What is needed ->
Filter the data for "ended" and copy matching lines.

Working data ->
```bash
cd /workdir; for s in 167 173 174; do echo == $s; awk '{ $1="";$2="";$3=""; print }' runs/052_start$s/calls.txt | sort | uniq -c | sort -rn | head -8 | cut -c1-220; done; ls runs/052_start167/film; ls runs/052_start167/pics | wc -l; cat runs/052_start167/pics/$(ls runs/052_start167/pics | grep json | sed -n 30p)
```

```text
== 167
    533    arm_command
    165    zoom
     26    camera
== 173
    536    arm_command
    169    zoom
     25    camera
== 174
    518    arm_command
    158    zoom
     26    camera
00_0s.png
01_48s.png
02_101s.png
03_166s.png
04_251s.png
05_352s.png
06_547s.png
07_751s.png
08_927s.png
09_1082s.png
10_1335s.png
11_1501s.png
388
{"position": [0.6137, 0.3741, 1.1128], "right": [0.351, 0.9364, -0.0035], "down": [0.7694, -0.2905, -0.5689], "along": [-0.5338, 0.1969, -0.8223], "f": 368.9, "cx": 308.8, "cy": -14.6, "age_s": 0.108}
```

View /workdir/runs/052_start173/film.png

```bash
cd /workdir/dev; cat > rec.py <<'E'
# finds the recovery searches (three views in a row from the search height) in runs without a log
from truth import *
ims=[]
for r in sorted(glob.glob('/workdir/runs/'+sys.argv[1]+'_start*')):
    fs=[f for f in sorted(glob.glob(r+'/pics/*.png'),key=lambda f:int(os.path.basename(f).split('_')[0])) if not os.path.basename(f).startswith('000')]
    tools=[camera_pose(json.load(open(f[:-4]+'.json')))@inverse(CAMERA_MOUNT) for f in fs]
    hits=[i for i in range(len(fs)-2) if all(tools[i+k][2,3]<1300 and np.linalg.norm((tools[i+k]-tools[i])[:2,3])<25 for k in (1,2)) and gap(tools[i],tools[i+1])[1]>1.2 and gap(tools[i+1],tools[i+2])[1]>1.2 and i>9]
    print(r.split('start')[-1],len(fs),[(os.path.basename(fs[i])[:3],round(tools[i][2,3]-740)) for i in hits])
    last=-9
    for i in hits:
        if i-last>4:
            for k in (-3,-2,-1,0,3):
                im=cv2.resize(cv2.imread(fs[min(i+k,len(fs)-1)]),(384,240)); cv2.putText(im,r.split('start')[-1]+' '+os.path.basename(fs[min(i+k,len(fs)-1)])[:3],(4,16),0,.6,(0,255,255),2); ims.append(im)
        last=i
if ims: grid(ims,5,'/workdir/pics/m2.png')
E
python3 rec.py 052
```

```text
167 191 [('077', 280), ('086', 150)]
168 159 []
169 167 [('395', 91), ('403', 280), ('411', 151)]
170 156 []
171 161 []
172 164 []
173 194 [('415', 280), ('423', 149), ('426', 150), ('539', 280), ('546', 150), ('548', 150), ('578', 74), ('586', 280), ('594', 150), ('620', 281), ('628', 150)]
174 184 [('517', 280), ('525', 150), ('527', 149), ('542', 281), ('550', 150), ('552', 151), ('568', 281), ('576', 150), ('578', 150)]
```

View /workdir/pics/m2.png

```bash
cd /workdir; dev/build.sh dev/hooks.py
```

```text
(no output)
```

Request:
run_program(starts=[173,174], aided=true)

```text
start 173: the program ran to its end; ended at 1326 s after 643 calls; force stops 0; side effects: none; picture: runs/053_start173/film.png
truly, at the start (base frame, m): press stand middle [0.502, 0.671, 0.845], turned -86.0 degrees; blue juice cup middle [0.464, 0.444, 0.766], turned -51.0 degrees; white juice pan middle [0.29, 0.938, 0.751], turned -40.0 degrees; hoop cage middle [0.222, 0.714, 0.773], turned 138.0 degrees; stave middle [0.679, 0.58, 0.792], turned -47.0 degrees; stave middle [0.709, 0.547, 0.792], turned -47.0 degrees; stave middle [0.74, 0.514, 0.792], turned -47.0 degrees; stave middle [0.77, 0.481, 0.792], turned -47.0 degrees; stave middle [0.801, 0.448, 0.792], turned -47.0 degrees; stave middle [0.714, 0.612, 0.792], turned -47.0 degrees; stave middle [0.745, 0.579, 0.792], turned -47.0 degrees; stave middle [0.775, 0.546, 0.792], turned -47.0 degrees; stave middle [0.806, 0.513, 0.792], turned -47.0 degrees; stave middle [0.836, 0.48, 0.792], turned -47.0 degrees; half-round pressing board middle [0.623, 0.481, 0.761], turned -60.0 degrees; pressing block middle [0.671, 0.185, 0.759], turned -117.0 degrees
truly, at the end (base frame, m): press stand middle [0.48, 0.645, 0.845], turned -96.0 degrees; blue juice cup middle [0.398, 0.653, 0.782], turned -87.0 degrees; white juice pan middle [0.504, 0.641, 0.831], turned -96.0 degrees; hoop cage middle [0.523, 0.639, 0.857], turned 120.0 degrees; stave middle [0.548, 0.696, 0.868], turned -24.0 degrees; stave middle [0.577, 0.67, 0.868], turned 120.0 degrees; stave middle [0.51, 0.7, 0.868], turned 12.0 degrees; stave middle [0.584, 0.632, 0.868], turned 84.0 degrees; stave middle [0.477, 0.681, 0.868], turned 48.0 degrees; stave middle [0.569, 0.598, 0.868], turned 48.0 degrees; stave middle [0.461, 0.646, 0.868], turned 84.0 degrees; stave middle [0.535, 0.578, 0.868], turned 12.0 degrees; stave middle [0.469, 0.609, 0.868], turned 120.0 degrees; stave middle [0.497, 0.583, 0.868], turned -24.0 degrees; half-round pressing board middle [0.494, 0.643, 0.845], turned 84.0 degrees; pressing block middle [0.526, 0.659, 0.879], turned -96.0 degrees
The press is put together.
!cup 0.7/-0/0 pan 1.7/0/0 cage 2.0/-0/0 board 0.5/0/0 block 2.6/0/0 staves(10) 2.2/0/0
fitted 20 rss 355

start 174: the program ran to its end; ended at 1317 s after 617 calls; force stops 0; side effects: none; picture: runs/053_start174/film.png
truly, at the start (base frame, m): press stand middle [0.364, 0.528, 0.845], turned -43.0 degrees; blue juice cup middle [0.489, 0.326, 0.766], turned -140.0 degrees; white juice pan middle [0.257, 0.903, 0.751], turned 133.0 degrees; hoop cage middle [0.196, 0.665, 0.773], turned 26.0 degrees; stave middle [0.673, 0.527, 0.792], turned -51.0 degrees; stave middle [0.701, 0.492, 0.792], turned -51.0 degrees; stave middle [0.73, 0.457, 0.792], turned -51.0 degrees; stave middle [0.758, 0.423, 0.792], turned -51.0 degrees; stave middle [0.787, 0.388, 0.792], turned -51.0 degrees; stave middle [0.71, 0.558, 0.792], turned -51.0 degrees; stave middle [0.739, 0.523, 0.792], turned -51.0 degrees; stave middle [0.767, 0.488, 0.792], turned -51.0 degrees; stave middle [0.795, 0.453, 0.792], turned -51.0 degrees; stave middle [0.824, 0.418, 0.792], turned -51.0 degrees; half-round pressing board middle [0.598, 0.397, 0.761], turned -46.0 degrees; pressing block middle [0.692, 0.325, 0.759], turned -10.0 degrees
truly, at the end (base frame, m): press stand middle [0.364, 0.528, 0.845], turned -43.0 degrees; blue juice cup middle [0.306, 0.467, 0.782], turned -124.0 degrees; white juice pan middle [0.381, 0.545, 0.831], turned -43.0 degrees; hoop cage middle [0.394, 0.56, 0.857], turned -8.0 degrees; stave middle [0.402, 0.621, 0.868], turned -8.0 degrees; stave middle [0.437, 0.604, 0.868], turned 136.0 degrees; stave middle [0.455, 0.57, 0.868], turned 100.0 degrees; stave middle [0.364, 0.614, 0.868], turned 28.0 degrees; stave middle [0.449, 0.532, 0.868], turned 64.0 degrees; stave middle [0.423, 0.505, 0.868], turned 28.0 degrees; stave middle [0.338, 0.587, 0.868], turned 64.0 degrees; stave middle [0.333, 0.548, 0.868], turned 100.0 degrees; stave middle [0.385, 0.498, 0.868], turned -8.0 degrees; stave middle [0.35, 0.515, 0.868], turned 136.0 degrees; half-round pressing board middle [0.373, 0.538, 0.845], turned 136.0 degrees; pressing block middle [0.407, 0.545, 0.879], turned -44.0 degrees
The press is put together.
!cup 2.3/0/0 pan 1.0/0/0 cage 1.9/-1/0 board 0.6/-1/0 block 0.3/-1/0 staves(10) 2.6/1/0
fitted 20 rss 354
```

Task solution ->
start 173: the program ran to its end; ended at 1326 s after 643 calls; force stops 0; side effects: none; picture: runs/053_start173/film.png
start 174: the program ran to its end; ended at 1317 s after 617 calls; force stops 0; side effects: none; picture: runs/053_start174/film.png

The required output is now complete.